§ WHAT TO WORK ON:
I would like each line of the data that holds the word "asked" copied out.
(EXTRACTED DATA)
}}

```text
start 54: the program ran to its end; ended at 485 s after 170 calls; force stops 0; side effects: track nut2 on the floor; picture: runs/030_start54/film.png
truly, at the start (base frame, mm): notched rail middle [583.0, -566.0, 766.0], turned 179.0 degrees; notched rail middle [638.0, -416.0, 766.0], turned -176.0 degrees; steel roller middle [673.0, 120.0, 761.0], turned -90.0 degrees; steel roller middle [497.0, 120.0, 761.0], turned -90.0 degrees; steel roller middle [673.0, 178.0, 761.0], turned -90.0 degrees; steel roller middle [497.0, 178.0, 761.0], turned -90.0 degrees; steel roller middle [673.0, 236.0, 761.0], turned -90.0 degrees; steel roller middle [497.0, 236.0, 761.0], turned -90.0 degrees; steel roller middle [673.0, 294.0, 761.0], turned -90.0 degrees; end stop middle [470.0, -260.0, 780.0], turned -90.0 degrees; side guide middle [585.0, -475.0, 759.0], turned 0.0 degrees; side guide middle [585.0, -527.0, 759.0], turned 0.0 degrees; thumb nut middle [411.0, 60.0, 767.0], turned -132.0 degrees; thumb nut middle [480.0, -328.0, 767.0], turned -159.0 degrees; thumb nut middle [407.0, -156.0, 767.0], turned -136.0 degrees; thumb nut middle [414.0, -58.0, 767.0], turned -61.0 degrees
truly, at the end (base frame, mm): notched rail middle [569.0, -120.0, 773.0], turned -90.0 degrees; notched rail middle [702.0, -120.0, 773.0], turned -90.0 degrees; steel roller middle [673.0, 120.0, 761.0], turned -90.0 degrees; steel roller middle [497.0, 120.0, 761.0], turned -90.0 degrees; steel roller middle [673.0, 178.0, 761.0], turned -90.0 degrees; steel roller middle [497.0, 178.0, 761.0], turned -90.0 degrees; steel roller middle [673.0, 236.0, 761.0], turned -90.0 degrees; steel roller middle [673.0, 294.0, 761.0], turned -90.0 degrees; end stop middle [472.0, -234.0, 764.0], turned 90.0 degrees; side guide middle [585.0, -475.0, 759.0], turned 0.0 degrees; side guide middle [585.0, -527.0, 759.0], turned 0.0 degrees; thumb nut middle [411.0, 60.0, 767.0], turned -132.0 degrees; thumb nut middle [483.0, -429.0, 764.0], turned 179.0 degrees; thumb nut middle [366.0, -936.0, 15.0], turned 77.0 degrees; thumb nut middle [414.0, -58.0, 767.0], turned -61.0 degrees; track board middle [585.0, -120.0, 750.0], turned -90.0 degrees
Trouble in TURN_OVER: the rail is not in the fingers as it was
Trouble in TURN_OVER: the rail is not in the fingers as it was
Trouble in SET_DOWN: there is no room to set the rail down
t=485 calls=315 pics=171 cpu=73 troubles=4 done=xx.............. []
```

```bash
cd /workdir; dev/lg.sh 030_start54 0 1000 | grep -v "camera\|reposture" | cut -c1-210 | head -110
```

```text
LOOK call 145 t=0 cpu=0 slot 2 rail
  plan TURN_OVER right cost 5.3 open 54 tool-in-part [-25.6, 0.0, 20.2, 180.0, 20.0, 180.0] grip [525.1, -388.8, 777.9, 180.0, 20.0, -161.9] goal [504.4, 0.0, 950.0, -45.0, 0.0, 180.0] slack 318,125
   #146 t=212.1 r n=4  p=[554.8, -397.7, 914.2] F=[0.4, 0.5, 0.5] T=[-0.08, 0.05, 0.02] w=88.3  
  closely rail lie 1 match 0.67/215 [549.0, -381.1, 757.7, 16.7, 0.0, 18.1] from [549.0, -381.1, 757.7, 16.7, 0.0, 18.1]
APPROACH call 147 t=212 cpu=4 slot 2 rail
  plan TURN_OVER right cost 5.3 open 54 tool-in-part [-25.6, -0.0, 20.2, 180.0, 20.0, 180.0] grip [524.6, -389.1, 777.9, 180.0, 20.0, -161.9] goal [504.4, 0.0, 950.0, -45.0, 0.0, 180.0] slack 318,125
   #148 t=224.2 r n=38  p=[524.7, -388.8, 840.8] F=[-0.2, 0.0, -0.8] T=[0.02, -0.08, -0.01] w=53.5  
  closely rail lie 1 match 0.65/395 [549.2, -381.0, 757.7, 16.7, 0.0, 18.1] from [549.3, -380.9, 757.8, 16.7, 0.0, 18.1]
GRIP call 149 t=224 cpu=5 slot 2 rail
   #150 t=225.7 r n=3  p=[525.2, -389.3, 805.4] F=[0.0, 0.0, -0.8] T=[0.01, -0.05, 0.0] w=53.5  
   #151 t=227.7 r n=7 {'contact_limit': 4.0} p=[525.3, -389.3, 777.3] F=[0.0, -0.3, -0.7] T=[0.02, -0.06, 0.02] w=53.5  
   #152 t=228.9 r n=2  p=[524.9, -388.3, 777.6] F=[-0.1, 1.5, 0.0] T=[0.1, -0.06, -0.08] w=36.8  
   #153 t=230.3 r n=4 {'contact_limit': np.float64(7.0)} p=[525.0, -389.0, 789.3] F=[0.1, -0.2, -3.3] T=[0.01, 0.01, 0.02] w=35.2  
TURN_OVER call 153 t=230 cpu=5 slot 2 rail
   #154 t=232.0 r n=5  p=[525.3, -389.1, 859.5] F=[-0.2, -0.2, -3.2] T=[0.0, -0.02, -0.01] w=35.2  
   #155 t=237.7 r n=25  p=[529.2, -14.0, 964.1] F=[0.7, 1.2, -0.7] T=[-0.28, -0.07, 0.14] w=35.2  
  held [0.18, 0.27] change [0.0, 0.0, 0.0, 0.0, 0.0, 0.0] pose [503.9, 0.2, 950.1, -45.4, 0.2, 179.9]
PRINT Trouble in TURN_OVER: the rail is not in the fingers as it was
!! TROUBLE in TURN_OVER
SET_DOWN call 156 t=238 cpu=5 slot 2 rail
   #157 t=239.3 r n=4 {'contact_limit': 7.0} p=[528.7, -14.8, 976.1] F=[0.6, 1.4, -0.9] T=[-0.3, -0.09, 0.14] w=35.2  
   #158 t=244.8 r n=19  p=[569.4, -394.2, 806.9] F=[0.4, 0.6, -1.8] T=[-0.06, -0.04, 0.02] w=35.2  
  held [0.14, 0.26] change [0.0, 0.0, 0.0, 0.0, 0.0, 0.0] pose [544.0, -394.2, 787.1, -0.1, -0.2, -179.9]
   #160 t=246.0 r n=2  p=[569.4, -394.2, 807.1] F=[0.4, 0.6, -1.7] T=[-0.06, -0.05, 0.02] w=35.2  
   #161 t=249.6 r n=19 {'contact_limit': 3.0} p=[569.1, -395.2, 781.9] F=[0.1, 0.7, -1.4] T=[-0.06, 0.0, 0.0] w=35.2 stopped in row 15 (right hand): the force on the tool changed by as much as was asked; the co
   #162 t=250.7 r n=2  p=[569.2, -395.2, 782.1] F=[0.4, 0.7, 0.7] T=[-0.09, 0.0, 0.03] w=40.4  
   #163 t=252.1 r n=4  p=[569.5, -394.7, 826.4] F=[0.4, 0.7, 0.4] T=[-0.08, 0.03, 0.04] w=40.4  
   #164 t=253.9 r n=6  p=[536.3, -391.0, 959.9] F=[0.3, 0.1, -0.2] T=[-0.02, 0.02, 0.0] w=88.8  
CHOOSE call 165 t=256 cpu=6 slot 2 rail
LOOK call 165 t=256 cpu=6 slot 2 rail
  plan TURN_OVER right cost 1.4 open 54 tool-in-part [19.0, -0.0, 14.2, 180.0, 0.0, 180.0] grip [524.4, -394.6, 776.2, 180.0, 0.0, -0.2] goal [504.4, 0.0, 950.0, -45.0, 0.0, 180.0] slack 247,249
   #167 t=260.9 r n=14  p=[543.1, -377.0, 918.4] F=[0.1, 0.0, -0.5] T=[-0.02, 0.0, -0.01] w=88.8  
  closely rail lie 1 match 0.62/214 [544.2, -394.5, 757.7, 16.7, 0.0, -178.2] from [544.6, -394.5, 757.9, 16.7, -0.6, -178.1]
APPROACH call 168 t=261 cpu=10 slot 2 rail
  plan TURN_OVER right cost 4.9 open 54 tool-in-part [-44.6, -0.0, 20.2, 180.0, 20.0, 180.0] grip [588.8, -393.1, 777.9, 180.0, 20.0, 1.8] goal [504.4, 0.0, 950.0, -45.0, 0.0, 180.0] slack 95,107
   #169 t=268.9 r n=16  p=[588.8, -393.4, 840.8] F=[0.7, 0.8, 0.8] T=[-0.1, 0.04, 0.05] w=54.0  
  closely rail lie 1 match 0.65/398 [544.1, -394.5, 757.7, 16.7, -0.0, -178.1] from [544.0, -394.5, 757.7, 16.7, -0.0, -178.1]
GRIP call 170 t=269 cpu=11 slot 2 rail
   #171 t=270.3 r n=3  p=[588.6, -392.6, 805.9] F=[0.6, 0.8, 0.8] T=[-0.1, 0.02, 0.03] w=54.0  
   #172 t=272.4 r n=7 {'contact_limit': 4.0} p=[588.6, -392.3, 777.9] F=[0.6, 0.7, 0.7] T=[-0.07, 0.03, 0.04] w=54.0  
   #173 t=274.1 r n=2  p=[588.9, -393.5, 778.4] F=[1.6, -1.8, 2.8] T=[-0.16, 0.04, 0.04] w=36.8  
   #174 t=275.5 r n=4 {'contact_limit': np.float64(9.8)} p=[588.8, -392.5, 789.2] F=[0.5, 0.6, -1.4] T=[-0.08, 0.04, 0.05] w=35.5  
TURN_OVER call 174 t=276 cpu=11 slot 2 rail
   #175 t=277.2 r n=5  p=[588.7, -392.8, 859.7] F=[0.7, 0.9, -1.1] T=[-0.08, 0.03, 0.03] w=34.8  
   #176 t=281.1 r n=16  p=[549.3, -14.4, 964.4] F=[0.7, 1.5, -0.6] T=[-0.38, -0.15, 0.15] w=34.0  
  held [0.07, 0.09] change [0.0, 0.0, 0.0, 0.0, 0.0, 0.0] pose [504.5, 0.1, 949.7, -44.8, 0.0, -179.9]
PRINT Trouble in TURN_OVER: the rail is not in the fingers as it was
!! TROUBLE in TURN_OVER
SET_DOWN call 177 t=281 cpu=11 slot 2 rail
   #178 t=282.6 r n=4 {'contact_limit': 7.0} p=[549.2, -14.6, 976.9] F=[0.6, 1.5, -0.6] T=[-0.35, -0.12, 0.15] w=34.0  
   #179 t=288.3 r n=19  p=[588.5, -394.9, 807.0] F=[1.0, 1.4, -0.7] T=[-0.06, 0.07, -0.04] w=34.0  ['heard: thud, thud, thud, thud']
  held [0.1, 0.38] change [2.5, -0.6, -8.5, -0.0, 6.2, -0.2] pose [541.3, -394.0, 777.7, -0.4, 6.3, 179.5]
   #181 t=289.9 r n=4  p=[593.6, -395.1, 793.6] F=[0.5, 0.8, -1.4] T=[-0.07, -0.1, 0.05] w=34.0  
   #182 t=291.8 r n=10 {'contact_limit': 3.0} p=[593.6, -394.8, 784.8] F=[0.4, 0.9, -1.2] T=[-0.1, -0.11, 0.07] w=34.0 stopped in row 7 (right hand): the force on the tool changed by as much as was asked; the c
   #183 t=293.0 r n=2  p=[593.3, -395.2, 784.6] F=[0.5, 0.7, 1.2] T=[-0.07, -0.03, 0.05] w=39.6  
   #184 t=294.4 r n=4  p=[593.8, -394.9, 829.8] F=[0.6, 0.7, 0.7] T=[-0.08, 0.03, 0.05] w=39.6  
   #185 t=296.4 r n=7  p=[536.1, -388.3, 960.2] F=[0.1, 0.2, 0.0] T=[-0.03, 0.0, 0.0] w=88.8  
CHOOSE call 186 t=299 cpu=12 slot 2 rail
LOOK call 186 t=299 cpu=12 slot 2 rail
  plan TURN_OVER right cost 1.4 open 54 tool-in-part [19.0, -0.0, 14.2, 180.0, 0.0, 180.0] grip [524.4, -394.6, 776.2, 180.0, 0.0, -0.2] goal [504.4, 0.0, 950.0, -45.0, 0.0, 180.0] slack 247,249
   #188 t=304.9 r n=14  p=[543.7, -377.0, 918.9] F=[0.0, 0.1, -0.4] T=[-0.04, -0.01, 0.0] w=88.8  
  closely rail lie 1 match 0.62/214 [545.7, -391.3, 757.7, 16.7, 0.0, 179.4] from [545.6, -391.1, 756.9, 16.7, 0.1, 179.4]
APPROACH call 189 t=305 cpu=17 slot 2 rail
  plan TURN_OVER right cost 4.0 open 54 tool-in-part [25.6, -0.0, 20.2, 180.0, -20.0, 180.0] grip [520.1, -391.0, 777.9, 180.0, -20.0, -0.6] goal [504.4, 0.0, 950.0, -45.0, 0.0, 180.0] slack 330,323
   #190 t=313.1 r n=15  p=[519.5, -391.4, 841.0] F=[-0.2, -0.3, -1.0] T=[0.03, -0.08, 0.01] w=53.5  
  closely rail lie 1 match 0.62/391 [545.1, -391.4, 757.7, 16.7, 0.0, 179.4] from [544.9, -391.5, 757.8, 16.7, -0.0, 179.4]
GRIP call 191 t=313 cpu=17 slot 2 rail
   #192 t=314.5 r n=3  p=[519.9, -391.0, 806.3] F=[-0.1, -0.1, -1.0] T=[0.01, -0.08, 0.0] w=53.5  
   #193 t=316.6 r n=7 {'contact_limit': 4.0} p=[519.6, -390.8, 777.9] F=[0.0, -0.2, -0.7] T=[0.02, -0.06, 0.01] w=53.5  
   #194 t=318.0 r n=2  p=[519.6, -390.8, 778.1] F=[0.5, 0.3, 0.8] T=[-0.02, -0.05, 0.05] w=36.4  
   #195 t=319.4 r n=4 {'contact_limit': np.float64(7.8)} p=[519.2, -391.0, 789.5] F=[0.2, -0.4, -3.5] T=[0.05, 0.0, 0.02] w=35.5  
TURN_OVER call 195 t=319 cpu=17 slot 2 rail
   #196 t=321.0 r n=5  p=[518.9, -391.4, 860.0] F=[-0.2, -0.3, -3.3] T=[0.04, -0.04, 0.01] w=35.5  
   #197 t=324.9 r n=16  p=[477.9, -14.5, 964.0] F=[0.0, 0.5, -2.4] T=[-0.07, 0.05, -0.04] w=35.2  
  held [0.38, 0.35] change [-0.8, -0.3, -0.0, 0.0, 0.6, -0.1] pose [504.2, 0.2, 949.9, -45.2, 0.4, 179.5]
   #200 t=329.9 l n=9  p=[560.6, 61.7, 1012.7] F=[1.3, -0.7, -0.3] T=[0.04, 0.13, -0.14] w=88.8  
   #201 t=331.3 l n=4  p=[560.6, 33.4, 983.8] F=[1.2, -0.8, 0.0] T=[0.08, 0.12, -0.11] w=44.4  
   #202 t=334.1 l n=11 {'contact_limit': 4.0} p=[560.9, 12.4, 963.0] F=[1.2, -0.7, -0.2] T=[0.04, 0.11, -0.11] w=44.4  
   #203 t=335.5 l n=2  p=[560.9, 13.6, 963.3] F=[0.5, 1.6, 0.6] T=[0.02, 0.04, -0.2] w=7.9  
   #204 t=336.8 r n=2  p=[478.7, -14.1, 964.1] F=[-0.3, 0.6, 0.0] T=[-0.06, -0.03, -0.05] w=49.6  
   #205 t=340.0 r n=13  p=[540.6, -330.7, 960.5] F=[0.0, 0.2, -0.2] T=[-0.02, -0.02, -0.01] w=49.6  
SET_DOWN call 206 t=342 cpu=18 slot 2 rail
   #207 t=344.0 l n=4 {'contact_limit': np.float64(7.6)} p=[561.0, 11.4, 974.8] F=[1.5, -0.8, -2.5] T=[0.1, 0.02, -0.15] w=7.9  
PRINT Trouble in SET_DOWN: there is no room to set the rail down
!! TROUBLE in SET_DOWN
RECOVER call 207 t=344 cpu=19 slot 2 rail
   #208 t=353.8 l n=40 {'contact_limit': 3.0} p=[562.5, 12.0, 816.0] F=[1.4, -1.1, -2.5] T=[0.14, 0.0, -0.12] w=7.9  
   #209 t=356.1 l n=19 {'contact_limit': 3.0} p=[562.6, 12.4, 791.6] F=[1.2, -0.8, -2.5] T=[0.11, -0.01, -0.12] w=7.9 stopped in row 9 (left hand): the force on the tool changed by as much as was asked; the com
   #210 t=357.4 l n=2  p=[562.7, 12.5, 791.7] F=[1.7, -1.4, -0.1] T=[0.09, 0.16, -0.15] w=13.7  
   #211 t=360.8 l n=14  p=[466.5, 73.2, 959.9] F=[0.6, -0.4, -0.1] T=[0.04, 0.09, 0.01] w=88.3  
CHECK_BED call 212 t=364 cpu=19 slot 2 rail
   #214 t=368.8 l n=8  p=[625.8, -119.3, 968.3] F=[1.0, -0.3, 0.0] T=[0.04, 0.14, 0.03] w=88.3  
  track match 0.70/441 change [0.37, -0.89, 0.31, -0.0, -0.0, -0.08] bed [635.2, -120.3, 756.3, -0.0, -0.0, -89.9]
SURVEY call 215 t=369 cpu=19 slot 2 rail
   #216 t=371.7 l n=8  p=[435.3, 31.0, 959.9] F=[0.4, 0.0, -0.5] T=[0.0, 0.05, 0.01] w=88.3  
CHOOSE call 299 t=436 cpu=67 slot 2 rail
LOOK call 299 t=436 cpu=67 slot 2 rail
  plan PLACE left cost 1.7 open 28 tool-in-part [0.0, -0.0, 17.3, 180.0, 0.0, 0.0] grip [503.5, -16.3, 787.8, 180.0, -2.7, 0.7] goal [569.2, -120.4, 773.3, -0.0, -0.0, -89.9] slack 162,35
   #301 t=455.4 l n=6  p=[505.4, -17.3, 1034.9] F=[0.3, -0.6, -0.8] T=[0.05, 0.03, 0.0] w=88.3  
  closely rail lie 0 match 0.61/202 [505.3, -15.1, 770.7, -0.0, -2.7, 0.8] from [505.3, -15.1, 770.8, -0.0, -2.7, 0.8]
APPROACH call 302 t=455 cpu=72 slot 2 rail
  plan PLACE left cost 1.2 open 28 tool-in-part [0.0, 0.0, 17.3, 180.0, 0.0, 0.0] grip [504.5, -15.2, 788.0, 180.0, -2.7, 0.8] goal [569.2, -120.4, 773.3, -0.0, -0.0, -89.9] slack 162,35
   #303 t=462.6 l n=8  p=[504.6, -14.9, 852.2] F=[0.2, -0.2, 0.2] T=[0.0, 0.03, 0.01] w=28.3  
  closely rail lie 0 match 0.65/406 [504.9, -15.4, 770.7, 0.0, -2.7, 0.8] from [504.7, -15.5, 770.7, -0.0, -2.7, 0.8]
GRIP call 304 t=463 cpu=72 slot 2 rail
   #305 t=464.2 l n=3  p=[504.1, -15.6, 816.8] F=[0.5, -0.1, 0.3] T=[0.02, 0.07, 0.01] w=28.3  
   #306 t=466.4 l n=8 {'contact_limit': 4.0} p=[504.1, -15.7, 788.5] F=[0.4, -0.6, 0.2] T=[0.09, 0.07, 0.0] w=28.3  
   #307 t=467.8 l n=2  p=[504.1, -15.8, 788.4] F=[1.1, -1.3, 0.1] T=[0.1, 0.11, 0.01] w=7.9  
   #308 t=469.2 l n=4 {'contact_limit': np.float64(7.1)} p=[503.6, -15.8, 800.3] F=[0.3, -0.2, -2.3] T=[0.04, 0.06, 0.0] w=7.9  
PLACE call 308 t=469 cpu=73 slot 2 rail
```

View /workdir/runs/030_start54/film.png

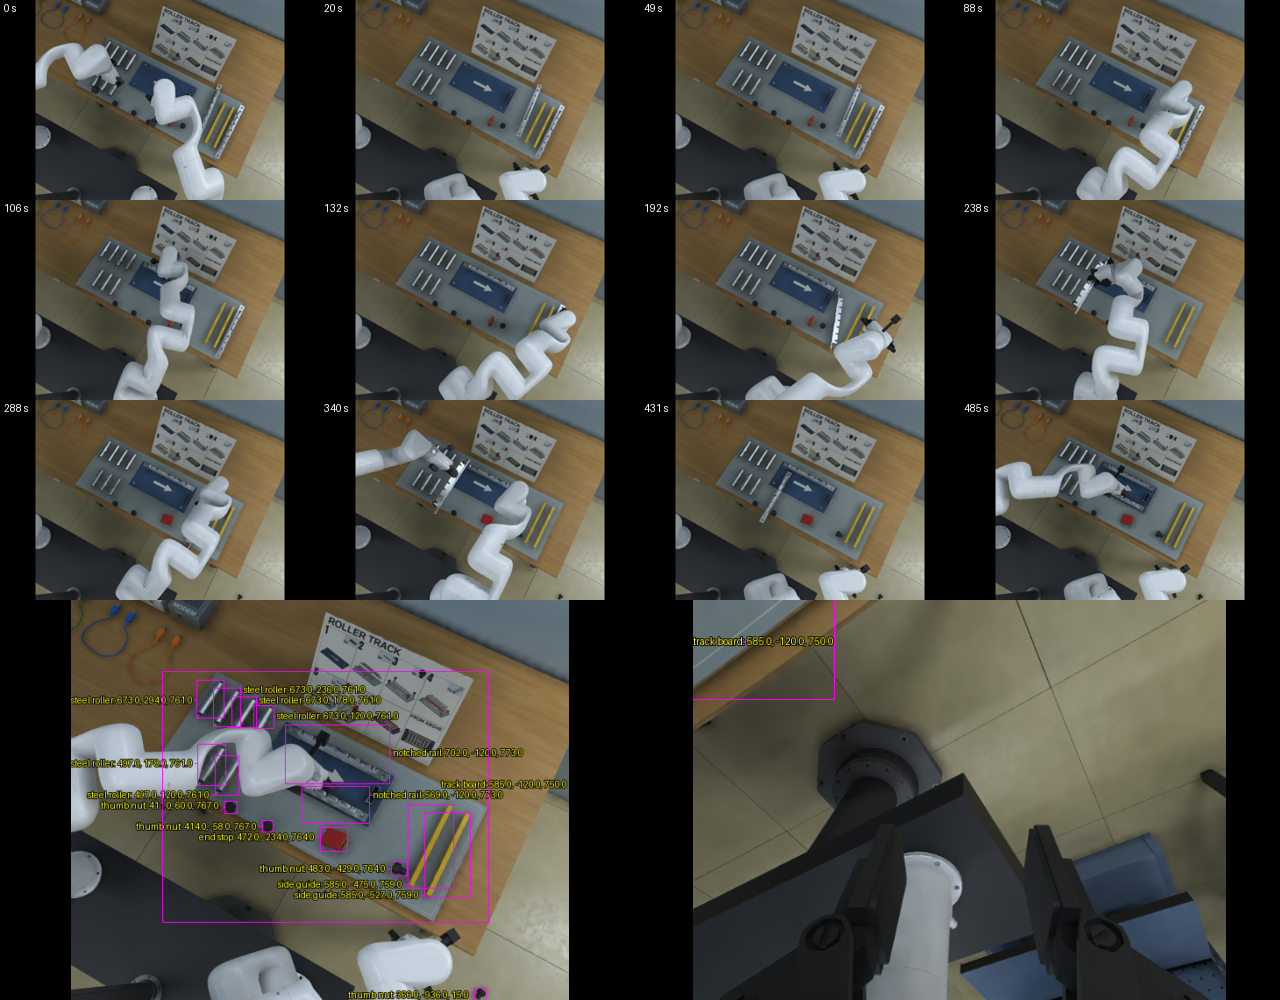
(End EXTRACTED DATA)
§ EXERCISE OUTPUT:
   #161 t=249.6 r n=19 {'contact_limit': 3.0} p=[569.1, -395.2, 781.9] F=[0.1, 0.7, -1.4] T=[-0.06, 0.0, 0.0] w=35.2 stopped in row 15 (right hand): the force on the tool changed by as much as was asked; the co
   #182 t=291.8 r n=10 {'contact_limit': 3.0} p=[593.6, -394.8, 784.8] F=[0.4, 0.9, -1.2] T=[-0.1, -0.11, 0.07] w=34.0 stopped in row 7 (right hand): the force on the tool changed by as much as was asked; the c
   #209 t=356.1 l n=19 {'contact_limit': 3.0} p=[562.6, 12.4, 791.6] F=[1.2, -0.8, -2.5] T=[0.11, -0.01, -0.12] w=7.9 stopped in row 9 (left hand): the force on the tool changed by as much as was asked; the com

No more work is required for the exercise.